Macedonian clergy were also settled in the Egyptian Ptolemaic Empire , where they were also called Katoks . Clergy land was created because the Macedonian mercenaries could not be kept under arms permanently. However, they were not grouped together in separate colonies here, but rather settled in existing Egyptian villages: the kings gave land to men who temporarily served them as soldiers in exchange for lease and tax payments, which were to revert to the crown when the clergy died , but were often rented out during their absence. The Macedonian clergy, usually experienced in agricultural techniques, were responsible for the regular cultivation of the fields and were closely controlled; however, they were freer than the other king peasants. In the course of time, a kind of lower landed gentry developed out of the Katoks, who inherited their lands. Important civilian employees and military leaders were given larger goods as revocable gifts, the so-called Doreai . Since the end of the 3rd century BC BC Egyptians who were fully fit for military service were increasingly supplied with clerical land. In addition, the ancient Egyptian practice continued that the Egyptian militia members who were only called up in an emergency were provided with smaller landless people.

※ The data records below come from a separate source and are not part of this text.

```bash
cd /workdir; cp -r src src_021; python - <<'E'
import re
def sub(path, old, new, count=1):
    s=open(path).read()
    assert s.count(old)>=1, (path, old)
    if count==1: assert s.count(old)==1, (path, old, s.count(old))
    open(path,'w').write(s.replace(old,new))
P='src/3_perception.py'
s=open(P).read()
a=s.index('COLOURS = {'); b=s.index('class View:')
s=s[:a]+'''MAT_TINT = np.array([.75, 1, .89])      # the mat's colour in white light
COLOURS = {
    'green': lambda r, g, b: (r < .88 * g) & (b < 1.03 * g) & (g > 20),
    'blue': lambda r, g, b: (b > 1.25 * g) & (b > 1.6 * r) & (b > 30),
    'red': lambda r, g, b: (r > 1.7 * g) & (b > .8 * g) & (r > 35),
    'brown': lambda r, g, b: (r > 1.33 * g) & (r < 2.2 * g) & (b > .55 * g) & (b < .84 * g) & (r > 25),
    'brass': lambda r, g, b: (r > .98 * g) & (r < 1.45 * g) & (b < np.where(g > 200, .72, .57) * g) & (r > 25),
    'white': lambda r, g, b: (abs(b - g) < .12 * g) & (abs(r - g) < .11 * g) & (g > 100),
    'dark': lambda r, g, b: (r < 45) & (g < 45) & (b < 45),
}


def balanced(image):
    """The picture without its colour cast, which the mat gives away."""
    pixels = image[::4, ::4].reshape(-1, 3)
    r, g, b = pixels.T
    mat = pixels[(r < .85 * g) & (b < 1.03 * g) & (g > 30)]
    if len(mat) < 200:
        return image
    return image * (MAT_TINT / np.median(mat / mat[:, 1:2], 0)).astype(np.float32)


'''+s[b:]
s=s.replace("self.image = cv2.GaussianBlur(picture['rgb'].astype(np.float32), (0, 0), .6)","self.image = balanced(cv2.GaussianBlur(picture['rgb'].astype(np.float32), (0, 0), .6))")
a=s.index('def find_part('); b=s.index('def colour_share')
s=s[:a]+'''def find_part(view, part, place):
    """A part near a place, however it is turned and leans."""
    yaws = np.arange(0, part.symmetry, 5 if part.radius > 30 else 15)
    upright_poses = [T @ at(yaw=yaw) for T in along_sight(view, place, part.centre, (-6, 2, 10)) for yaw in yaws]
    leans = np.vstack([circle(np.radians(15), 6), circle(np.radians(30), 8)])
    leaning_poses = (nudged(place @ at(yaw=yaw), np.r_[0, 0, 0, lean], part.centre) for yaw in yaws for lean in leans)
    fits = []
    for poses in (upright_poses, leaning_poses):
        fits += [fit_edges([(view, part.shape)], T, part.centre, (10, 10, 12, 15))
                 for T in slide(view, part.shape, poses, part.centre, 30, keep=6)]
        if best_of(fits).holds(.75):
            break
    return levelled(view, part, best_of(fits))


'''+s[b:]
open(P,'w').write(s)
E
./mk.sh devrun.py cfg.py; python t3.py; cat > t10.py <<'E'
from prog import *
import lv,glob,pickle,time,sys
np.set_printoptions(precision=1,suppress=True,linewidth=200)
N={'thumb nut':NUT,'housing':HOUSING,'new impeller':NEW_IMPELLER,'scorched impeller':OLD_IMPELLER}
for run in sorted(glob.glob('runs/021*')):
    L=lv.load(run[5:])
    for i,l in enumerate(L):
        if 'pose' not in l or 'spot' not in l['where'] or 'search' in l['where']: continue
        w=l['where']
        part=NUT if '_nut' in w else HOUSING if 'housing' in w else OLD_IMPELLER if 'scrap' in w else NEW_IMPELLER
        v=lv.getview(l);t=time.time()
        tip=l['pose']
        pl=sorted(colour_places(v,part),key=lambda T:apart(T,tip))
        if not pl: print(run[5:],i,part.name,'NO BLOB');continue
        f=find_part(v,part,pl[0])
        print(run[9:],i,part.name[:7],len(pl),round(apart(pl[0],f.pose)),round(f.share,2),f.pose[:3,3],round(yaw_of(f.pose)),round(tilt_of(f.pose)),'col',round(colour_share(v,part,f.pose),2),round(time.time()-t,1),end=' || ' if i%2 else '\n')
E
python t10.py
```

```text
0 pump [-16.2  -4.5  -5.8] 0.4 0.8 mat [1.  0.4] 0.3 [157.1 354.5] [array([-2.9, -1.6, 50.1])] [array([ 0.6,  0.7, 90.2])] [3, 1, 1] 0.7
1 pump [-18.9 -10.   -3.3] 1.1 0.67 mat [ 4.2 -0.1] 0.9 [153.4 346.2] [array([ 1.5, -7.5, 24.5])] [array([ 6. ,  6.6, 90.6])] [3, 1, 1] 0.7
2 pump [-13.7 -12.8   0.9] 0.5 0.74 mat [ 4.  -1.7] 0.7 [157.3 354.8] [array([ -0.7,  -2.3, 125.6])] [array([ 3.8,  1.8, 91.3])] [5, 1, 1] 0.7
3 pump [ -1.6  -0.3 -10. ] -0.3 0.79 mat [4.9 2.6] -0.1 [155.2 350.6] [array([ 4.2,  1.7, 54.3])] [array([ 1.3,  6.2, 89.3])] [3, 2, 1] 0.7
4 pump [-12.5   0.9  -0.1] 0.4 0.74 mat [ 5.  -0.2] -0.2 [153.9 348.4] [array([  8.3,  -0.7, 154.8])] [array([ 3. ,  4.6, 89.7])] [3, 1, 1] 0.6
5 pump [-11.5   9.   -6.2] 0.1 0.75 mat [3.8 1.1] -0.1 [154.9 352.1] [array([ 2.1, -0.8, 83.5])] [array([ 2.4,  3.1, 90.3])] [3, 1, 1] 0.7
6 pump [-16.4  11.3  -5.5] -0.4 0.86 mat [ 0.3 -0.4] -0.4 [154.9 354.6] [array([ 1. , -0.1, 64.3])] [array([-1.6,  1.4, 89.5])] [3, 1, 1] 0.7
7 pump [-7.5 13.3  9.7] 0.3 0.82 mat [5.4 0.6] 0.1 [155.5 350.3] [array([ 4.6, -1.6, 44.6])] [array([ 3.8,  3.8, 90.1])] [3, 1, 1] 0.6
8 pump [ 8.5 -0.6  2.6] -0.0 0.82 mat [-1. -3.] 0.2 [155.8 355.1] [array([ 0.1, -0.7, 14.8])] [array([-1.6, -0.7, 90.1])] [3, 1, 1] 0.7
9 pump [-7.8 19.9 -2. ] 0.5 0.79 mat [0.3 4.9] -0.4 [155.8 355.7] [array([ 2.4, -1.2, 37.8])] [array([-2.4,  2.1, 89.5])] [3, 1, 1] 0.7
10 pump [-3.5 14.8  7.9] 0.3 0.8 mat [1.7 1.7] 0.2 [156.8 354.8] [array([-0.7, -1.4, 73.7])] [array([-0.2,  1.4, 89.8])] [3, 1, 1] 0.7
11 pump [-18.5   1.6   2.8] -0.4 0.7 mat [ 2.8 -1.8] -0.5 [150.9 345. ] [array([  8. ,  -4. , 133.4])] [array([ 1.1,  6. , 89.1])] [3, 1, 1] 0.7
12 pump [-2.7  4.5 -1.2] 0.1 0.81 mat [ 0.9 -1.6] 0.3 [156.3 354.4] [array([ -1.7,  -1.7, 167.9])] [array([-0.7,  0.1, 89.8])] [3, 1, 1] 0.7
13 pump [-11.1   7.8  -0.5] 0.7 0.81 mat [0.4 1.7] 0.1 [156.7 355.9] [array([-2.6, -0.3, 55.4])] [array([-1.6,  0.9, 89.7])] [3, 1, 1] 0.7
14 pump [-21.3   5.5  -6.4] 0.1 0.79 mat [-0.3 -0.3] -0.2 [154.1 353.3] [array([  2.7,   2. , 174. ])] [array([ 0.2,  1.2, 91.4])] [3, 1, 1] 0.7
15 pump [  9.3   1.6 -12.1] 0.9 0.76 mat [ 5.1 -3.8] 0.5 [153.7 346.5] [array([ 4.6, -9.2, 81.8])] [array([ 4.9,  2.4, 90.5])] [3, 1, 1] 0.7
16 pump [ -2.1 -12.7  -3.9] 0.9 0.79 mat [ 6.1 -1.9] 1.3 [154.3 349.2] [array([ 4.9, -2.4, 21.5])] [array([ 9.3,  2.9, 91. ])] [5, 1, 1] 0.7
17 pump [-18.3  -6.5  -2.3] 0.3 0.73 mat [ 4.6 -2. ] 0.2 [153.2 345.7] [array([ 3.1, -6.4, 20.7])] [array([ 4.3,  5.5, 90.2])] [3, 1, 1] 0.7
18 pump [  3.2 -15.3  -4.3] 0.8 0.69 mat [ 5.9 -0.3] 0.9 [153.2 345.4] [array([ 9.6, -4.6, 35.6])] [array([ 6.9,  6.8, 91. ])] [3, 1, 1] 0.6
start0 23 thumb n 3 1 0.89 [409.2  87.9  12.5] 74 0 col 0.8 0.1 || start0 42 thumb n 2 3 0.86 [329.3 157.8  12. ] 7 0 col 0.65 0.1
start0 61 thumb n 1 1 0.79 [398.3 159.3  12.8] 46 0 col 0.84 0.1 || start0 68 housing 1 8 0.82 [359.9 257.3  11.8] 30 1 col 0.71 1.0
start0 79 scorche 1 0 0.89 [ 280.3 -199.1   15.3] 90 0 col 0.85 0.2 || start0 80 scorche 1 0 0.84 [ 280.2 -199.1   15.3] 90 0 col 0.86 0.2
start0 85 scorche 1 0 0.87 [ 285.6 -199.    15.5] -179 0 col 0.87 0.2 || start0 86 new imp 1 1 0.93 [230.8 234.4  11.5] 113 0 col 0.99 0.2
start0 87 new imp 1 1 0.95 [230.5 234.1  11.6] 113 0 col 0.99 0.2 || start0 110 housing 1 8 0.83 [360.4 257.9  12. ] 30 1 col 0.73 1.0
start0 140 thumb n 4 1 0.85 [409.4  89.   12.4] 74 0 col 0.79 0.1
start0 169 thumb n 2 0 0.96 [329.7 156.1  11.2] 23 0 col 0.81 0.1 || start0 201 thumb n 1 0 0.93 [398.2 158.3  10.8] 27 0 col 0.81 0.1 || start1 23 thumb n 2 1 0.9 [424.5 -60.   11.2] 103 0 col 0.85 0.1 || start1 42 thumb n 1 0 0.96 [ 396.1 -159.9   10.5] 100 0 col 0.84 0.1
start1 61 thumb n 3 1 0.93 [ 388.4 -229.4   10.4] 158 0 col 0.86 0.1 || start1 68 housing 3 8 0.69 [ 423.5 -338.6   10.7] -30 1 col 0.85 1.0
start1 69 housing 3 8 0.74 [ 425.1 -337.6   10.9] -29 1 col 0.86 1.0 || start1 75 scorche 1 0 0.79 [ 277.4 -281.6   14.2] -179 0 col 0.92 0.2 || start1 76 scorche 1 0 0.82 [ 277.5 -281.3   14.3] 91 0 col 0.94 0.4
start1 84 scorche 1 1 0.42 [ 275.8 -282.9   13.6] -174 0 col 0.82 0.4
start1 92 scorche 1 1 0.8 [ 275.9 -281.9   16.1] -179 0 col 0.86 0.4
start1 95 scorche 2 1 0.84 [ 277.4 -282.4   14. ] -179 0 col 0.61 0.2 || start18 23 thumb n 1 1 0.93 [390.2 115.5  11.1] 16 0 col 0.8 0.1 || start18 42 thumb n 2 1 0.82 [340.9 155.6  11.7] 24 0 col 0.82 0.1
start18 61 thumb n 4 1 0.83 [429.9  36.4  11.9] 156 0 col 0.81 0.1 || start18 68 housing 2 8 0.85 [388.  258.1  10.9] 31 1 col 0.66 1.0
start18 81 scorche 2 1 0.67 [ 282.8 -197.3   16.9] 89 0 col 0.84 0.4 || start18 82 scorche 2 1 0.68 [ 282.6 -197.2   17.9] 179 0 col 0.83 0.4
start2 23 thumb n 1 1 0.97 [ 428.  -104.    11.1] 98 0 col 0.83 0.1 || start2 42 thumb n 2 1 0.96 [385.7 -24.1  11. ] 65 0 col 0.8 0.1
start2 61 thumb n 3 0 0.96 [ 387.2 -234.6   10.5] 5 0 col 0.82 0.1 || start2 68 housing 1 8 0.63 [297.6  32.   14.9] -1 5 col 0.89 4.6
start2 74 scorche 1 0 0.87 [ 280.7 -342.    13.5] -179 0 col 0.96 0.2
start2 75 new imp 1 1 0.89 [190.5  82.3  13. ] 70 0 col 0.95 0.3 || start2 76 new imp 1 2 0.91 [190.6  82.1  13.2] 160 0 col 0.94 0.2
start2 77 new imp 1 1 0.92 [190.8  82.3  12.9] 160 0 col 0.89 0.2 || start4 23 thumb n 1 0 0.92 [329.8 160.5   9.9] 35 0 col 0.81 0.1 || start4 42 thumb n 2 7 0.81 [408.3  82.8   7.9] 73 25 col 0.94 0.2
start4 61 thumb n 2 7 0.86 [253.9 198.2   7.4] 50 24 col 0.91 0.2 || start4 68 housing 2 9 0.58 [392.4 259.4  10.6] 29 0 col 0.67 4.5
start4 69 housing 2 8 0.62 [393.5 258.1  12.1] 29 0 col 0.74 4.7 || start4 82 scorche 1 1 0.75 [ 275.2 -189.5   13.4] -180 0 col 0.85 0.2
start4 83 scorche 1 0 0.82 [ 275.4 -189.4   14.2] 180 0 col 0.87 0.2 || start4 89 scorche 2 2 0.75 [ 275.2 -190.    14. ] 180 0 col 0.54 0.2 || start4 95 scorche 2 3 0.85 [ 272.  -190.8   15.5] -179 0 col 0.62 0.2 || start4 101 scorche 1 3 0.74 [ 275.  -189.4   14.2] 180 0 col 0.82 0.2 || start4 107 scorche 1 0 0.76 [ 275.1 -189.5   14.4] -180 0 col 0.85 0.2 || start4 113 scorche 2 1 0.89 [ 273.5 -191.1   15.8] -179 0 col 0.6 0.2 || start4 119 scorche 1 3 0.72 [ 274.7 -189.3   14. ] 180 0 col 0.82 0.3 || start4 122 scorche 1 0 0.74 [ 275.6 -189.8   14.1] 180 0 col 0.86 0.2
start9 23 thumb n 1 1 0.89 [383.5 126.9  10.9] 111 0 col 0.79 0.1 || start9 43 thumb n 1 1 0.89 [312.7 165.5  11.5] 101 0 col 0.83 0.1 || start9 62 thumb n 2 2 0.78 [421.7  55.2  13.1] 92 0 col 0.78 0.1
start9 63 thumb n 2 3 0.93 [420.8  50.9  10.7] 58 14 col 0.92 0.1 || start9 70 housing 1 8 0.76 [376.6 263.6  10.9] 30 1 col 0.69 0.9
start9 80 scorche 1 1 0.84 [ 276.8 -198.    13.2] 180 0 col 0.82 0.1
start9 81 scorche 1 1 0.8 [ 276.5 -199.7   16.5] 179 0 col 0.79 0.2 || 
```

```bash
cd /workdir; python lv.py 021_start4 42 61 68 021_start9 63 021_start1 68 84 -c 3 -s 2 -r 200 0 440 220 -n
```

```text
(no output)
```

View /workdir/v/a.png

In Libya, under the Ptolemies, Jews were also provided with land as clergy in military settlements.

Seleucid Empire

In the Seleucids , the proportion of mercenaries was still higher than under the Ptolemies. Here (apart from the possibility of temporarily billeting large units of troops, which must be considered separately), Macedonian and other mercenaries were settled on a large scale in city-like colonies and provided with land. These settlements served the kings as a recruitment reservoir. Some Athenian clergy islands also took an oath on the Seleucid kings.

literature

  • Jack Cargill: Athenian settlements of the fourth century BC Leiden 1995.
  • Eberhard Erxleben : The clergy on Euboea and Lesbos and the methods of Attic rule in the 5th century, in: Klio 57 (1975), no. 1, pp. 83-100.
  • Christian Igelbrink: The clergy and apoics of Athens in the 6th and 5th centuries BC Legal forms and political functions of the Athenian foundations , Berlin 2015.
  • Alfonso Moreno: Feeding the Democracy. The Athenian Grain Supply in the Fifth and Fourth Centuries BC , Oxford u. a. 2007, esp. Pp. 77-143.
  • Alfonso Moreno: 'The Attic Neighbor'. The Cleruchy in the Athenian Empire, in: Interpreting the Athenian Empire , ed. by John Ma u. a., London 2009, pp. 211-221.
  • Nicoletta Salomon: Le cleruchie di Atene , Pisa 1997.
  • Fritz Uebel: The clergy of Egypt among the first six Ptolemies . Berlin 1968.
  • Karl-Wilhelm Welwei : The Greek Polis , 2. Erw. Stuttgart 1998 edition.
  • Karl-Wilhelm Welwei and Walter Ameling: Kleruchoi, in: Der Neue Pauly , Vol. 6, Stuttgart 1999, Col. 598-601.

Web links

Remarks

  1. ^ Moreno: Feeding the Democracy , p. 140.
  2. ^ Moreno: Feeding the Democracy , p. 339; Cargill: Athenian Settlements , pp. 1-8, 12-21; Welwei / Ameling: Kleruchoi, here Sp. 598 f.
  3. Hdt. 5.77 (Chalkis), Thuk. 1,114.3 (Hestiaia), Thuk. 1.98.1 f. (Skyros), Thuk. 3.50.1 f. (Lesbos), Thuk. 5,116.3 f. (Melos)
  4. Welwei, The Greek Polis , pp. 214, 249. Cf. also Cargill, Athenian settlements , for the period of the 4th century and the second confederation.
  5. Welwei, The Greek Polis , pp. 214, 267.
  6. See Fritz Uebel; also Michael Rostovtzeff: Social and economic history of the Hellenistic world. Volume 1. Darmstadt 1998, p. 221 ff.
  7. Hans-Joachim Gehrke: History of Hellenism. Berlin, New York 2008, p. 57.